OpenAI highlights advances in coding, instruction following, tool use and factuality. On developer benchmarks, GPT‑5 scores 74.9% on SWE‑bench Verified and introduces new API controls like a verbosity setting and minimal reasoning mode, plus support for “custom tools.” These details underscore a push toward robust agent workflows in production. OpenAI.
From a user‑experience angle, GPT‑5 simplifies model selection by auto‑deciding when to think longer, while adding new ChatGPT features and personalities. The strategic aim: make high‑end reasoning feel default and accessible rather than gated behind model pickers. TechCrunch.
OpenAI priced GPT‑5’s API aggressively at $1.25 per million input tokens and $10 per million output tokens (with smaller, cheaper sizes also available). That undercuts many frontier rivals on headline rates and may force responses from Anthropic, Google, and others. OpenAI; TechCrunch.

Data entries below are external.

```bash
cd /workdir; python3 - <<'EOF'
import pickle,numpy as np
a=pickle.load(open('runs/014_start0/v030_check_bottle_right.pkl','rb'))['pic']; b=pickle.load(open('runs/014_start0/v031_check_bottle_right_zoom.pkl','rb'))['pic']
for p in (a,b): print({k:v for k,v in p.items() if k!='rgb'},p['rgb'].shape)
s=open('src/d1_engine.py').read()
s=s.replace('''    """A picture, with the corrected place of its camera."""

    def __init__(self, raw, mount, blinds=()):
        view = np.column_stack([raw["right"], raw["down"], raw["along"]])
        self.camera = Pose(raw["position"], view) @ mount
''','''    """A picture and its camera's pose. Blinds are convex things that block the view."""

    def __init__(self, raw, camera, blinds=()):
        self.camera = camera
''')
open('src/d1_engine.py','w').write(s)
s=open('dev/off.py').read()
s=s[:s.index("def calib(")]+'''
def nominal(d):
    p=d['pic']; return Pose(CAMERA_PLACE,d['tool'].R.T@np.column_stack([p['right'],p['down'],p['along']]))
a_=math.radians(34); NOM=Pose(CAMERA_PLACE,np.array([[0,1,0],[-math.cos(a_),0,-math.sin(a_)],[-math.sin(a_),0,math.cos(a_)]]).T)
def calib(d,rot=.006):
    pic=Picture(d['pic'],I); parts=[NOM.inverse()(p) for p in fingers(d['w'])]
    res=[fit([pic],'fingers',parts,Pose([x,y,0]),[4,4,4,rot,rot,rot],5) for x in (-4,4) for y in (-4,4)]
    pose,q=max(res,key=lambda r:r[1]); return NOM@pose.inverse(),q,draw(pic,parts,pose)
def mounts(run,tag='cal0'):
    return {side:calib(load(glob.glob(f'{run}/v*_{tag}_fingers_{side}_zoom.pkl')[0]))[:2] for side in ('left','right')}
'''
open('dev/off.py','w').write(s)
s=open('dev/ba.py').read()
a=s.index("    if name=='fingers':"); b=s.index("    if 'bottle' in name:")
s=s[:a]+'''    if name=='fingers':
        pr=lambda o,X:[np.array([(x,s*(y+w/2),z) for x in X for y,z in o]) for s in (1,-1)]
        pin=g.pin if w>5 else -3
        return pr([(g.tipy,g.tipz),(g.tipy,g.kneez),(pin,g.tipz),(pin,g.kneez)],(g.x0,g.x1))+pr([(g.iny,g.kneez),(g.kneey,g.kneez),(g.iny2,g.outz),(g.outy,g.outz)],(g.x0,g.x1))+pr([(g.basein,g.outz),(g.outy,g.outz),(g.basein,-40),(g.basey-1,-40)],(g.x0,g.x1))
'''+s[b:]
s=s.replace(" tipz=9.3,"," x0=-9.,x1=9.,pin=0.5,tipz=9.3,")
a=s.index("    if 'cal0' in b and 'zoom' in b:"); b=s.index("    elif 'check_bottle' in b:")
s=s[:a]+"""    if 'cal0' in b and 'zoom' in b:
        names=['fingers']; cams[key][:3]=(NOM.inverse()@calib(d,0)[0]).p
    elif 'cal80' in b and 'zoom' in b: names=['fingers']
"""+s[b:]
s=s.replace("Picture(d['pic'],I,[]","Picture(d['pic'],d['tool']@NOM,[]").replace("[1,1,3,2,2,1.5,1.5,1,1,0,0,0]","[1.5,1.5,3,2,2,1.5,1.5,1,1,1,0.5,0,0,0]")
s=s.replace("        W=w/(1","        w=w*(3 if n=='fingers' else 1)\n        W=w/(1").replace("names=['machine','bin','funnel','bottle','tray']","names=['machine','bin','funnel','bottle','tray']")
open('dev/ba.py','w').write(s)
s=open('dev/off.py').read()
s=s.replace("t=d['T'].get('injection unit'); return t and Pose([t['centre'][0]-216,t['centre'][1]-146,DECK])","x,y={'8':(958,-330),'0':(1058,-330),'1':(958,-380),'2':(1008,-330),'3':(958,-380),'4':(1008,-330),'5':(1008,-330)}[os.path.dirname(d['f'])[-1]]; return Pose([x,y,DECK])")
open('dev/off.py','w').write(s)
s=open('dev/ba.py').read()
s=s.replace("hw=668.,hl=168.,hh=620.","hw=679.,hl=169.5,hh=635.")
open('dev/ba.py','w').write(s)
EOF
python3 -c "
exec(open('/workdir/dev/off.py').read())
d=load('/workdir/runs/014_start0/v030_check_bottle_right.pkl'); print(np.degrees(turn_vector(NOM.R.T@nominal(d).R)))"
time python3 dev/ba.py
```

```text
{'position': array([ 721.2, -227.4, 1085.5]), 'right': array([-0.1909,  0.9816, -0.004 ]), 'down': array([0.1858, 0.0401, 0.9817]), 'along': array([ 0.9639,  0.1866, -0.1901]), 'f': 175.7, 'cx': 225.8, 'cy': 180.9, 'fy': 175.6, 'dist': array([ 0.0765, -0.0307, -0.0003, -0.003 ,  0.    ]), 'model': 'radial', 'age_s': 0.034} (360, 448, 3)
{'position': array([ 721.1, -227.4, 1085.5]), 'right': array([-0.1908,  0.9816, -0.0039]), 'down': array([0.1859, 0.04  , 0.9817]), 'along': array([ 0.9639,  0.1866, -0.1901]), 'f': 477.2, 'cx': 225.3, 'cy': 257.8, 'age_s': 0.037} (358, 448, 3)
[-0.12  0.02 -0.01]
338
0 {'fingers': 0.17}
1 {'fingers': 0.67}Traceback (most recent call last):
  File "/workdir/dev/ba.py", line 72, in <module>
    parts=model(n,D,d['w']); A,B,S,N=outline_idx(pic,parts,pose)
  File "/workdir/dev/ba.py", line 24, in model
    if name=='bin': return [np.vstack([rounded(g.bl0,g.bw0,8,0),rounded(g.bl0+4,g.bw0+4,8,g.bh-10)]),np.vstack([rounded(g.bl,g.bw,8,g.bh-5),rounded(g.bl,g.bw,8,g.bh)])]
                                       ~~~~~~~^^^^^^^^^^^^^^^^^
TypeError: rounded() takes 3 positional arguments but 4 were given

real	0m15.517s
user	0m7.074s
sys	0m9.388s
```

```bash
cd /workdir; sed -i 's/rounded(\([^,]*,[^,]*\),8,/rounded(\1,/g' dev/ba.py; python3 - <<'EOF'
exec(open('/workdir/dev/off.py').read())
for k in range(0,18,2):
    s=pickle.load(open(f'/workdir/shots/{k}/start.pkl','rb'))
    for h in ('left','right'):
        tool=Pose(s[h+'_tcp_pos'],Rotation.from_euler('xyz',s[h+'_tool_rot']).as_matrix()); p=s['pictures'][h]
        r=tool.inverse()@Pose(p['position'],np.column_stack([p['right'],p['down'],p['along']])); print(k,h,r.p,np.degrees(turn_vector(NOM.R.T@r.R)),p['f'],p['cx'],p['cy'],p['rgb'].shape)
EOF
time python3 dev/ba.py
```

TechCrunch frames the move as potentially catalyzing a long‑anticipated LLM price war, noting GPT‑5’s competitiveness versus peer models and the likelihood that lower costs could ripple through the stack for AI-native startups and enterprise adopters. TechCrunch.
Coverage from TechXplore (AFP/AP) situates the launch in a broader race, with OpenAI touting GPT‑5 as a step toward more capable agentic systems while acknowledging that AGI remains a longer‑term goal. The publication also notes the product’s emphasis on coding and real‑world task completion—a practical shift from chat to execution. TechXplore; TechXplore.
For enterprises, the combination of stronger reasoning, more faithful tool use, and lower token prices could tilt build‑vs‑buy decisions toward GPT‑5‑powered apps and agents, especially in coding copilots, customer support, research, and workflow automation. The new API knobs (verbosity, minimal reasoning) help teams tune cost/latency/quality trade‑offs without architectural overhauls. OpenAI.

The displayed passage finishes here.